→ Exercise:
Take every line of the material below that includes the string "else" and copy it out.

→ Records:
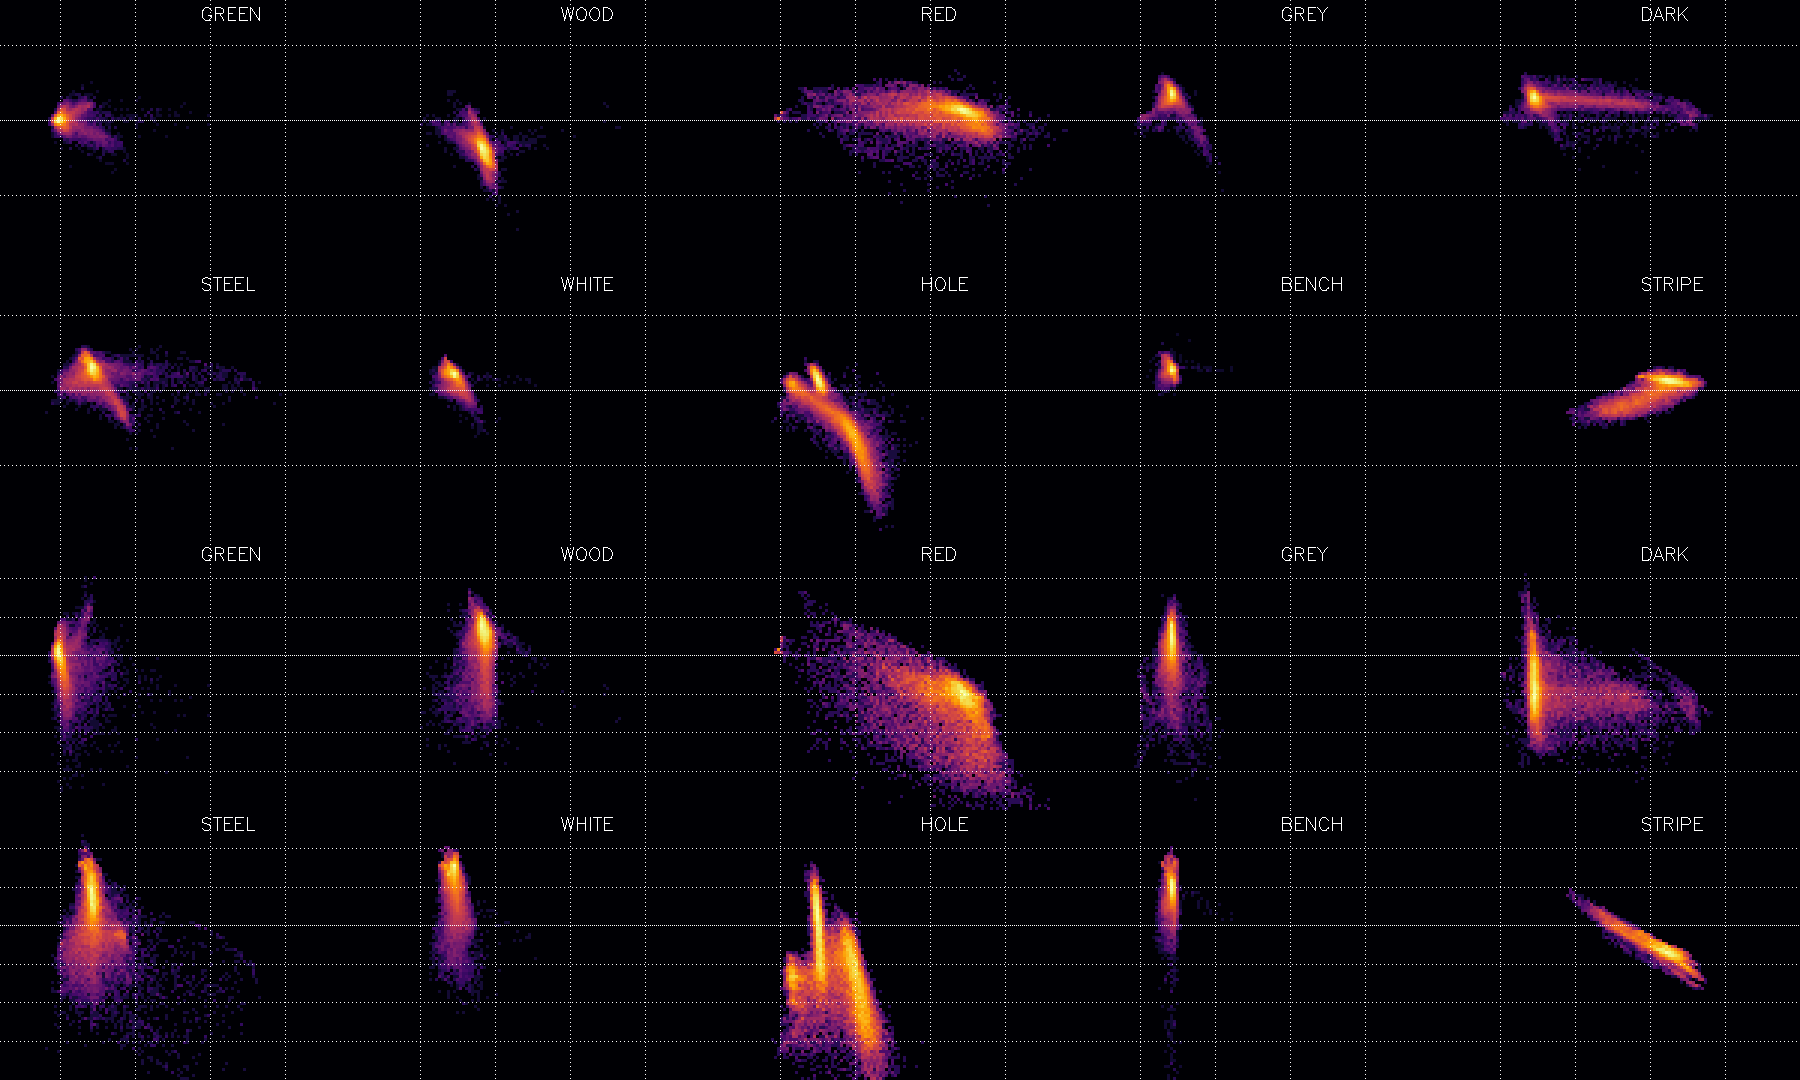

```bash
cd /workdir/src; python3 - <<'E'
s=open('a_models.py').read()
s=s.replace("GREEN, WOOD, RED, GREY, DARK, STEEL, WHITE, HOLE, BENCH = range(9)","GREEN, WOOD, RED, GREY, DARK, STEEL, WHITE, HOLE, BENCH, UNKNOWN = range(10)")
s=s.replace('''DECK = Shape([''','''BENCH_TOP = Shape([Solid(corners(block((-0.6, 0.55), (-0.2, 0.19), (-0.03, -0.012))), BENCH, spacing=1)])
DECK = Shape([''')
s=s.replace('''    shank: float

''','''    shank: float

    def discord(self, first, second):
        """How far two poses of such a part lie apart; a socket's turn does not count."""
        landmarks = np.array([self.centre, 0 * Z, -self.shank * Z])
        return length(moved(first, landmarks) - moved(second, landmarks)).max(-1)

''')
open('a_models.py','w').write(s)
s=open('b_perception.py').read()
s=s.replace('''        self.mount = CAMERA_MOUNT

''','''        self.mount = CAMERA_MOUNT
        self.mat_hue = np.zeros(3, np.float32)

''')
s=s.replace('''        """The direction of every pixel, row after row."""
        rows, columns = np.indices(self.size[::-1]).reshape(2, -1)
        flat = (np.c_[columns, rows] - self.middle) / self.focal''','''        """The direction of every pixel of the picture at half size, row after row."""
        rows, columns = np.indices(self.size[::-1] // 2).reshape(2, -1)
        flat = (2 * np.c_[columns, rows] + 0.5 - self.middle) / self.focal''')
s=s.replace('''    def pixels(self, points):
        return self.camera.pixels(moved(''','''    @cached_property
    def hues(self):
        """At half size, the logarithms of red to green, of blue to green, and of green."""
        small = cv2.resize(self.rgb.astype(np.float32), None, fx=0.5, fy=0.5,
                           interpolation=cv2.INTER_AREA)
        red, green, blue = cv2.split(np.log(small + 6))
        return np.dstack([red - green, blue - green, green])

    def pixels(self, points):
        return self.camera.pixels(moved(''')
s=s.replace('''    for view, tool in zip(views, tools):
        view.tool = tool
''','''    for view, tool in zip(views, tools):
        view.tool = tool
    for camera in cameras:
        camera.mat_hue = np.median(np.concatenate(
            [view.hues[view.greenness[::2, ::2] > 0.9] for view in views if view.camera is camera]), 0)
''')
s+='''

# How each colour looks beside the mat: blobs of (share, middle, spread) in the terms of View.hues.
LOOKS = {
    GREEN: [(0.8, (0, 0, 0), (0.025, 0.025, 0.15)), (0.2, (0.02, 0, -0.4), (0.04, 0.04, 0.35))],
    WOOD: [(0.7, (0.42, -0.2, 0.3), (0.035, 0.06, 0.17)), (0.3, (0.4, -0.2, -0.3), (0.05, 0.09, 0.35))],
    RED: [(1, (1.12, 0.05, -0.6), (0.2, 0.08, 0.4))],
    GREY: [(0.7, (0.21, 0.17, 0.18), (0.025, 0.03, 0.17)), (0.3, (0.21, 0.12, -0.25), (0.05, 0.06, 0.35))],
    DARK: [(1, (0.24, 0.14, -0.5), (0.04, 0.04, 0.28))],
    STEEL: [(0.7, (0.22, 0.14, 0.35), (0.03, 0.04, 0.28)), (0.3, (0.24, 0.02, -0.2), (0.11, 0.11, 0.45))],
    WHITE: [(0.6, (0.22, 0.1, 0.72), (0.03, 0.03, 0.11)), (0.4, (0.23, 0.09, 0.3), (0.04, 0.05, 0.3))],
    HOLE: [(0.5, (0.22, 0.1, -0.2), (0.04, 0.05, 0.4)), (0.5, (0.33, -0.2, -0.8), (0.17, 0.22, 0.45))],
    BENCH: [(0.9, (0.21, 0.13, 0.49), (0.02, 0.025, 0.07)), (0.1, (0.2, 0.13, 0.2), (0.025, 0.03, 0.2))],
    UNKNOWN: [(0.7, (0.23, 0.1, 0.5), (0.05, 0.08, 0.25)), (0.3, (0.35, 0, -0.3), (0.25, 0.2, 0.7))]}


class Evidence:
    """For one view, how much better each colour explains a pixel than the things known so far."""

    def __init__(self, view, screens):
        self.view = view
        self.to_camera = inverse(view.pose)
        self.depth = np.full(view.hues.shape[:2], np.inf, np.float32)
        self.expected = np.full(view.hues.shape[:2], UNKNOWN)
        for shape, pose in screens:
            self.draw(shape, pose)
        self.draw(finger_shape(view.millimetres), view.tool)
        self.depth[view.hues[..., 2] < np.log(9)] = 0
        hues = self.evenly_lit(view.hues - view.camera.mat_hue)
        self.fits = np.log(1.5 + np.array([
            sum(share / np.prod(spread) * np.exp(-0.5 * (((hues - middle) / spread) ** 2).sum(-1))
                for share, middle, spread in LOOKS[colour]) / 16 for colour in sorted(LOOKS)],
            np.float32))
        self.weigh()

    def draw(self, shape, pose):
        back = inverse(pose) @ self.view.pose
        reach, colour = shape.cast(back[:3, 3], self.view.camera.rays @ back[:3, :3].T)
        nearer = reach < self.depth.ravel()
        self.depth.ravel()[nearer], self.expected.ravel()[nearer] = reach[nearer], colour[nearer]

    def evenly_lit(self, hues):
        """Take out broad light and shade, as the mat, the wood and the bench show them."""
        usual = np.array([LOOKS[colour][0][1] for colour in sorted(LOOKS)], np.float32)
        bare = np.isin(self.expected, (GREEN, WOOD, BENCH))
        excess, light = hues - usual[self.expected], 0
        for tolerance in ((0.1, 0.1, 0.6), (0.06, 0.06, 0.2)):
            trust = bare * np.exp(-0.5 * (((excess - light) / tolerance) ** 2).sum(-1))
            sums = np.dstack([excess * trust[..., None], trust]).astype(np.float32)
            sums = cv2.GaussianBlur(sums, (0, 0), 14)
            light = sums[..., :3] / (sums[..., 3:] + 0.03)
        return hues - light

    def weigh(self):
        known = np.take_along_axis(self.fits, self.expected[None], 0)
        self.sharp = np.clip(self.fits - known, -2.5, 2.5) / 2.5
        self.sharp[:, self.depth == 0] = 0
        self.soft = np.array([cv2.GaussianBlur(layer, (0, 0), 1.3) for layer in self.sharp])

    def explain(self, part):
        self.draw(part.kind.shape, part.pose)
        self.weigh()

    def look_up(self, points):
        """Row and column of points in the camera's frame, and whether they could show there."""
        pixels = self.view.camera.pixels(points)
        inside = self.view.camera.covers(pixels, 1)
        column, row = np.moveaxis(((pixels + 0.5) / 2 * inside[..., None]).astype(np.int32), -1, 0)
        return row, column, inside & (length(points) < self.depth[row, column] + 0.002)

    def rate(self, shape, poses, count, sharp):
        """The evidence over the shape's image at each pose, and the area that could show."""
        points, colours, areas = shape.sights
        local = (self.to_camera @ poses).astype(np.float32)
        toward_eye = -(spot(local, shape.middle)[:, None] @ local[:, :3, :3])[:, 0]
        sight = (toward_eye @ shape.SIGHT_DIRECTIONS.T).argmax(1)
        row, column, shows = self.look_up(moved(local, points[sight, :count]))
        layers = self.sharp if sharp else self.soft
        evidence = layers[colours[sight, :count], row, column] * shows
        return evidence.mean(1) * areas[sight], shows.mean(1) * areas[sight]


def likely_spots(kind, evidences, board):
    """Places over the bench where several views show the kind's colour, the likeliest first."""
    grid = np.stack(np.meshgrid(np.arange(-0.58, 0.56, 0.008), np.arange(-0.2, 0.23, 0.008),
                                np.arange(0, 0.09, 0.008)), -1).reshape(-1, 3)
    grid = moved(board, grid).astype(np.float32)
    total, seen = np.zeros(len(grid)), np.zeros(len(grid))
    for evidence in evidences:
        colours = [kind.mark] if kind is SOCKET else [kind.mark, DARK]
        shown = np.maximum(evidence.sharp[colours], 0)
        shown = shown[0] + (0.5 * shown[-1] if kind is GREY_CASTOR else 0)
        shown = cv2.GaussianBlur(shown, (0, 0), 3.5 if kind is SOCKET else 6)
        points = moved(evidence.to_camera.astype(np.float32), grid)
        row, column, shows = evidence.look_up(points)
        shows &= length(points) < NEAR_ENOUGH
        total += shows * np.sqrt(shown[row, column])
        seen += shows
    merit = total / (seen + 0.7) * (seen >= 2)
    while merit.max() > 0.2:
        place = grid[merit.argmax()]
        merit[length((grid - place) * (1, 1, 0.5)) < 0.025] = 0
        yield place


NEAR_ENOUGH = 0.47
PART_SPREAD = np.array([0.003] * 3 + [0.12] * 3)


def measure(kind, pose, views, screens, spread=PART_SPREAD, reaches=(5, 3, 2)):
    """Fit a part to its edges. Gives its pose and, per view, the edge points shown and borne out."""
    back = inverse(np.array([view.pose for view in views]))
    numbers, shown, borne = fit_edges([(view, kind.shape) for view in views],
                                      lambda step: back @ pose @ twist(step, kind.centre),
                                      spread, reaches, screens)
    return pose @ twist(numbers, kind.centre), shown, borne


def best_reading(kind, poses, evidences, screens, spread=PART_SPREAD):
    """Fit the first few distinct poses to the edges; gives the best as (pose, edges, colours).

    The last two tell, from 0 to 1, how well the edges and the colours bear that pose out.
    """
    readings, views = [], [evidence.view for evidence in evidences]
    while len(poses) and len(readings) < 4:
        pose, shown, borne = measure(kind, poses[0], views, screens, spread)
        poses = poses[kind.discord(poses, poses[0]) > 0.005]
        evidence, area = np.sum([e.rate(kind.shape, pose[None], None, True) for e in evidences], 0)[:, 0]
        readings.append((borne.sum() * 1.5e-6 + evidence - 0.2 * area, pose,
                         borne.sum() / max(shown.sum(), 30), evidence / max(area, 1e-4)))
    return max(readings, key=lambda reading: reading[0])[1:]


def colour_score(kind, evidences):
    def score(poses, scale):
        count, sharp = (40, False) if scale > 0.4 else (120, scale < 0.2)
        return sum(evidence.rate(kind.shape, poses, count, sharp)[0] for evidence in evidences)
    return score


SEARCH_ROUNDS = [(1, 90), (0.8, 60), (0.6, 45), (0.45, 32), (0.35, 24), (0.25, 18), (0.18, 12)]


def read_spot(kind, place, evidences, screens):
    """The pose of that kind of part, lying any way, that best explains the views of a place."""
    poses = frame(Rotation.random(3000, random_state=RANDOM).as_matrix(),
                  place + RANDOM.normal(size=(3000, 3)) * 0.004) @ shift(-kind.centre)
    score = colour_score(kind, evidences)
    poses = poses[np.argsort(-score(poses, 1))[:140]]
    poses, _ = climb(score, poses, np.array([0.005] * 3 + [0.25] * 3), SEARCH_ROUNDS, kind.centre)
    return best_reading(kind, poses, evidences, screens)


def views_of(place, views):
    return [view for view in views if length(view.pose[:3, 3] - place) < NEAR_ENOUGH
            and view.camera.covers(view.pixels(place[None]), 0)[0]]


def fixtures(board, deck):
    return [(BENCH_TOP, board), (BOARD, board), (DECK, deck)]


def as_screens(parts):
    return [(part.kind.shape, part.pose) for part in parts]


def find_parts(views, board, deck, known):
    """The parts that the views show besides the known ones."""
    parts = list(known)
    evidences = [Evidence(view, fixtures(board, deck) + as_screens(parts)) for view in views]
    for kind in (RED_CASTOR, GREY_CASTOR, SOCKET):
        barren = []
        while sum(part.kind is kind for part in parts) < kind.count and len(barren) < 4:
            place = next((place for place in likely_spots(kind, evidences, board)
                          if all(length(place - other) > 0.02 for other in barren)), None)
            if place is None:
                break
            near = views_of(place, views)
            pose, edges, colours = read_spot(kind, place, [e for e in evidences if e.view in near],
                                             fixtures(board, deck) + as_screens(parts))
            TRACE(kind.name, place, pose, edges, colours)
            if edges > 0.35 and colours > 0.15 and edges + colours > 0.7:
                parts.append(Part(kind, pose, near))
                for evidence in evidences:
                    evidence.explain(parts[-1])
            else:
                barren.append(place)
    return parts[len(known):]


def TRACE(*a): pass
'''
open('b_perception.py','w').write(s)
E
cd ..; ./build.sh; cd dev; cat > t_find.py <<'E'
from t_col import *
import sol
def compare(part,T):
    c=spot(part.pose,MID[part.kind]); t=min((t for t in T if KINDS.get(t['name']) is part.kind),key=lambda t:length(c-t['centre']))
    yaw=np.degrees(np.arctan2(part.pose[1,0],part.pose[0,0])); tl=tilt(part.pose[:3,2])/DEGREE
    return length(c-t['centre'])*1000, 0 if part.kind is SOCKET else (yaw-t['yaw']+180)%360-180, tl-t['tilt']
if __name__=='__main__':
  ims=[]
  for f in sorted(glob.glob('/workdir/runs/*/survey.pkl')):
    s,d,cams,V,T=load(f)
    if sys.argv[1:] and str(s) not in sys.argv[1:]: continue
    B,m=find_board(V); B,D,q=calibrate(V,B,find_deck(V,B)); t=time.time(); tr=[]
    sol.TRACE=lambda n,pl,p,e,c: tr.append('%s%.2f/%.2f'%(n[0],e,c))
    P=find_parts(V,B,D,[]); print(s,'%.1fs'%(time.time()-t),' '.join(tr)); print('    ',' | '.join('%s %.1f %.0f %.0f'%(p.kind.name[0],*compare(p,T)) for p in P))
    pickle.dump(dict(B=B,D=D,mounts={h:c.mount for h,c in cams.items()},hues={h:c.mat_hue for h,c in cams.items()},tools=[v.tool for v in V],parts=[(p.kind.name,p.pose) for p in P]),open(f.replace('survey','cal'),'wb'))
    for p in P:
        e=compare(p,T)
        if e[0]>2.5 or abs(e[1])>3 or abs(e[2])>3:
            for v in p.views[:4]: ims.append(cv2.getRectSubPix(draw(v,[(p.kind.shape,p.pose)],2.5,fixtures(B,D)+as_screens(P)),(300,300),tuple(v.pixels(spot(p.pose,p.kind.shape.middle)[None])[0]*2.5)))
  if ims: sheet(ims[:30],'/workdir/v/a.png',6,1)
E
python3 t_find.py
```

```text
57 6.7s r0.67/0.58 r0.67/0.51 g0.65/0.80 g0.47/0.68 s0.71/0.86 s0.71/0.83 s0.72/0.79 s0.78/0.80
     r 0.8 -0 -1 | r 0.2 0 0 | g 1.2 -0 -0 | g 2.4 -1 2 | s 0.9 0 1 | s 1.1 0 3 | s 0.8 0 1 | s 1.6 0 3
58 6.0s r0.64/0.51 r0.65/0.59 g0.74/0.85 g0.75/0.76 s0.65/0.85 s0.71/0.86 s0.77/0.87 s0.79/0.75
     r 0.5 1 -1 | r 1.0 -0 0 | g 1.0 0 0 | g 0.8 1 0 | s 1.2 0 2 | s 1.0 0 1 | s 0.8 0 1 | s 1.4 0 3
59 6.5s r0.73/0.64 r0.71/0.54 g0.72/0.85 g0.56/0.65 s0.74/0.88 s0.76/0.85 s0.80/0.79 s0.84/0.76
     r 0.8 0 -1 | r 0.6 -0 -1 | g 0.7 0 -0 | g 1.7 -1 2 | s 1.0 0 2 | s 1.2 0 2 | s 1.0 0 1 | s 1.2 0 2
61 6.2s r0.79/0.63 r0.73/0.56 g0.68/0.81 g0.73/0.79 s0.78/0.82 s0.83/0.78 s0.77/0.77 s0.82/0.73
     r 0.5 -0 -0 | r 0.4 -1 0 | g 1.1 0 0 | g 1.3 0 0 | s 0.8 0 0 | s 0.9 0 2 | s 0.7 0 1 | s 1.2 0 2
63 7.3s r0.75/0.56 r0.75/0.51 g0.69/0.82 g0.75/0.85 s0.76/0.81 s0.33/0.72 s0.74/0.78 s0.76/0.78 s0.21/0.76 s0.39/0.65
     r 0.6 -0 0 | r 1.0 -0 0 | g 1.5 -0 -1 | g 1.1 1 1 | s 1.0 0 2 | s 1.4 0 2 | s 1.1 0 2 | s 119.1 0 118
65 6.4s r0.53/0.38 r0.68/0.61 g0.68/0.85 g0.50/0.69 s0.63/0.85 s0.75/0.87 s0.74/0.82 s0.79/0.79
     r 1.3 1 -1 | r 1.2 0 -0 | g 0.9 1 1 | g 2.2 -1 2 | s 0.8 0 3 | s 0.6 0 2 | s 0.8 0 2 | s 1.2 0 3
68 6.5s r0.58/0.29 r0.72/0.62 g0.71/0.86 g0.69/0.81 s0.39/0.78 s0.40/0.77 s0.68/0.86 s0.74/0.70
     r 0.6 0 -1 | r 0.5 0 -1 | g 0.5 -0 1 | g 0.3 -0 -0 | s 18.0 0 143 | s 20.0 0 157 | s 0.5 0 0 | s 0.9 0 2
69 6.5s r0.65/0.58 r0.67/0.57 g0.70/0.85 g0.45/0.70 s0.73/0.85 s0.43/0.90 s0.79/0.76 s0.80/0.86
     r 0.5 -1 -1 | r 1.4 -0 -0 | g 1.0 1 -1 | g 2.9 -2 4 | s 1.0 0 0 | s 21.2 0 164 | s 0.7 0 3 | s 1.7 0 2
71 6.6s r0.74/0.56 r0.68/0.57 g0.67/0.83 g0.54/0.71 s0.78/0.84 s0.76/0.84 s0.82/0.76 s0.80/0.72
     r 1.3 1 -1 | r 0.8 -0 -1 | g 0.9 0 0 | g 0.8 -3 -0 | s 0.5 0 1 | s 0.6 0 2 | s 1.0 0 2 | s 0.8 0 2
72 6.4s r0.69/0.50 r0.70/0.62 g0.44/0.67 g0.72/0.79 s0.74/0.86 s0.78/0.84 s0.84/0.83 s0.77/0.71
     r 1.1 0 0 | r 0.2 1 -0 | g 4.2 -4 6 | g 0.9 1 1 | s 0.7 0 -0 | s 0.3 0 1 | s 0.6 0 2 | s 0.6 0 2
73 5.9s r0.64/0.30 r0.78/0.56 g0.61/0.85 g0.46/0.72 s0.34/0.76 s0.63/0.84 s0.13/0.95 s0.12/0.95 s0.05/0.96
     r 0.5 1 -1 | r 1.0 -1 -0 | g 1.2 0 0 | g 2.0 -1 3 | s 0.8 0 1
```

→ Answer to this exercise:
        layers = self.sharp if sharp else self.soft
        colours = [kind.mark] if kind is SOCKET else [kind.mark, DARK]
        shown = shown[0] + (0.5 * shown[-1] if kind is GREY_CASTOR else 0)
        shown = cv2.GaussianBlur(shown, (0, 0), 3.5 if kind is SOCKET else 6)
        count, sharp = (40, False) if scale > 0.4 else (120, scale < 0.2)
            else:
    return length(c-t['centre'])*1000, 0 if part.kind is SOCKET else (yaw-t['yaw']+180)%360-180, tl-t['tilt']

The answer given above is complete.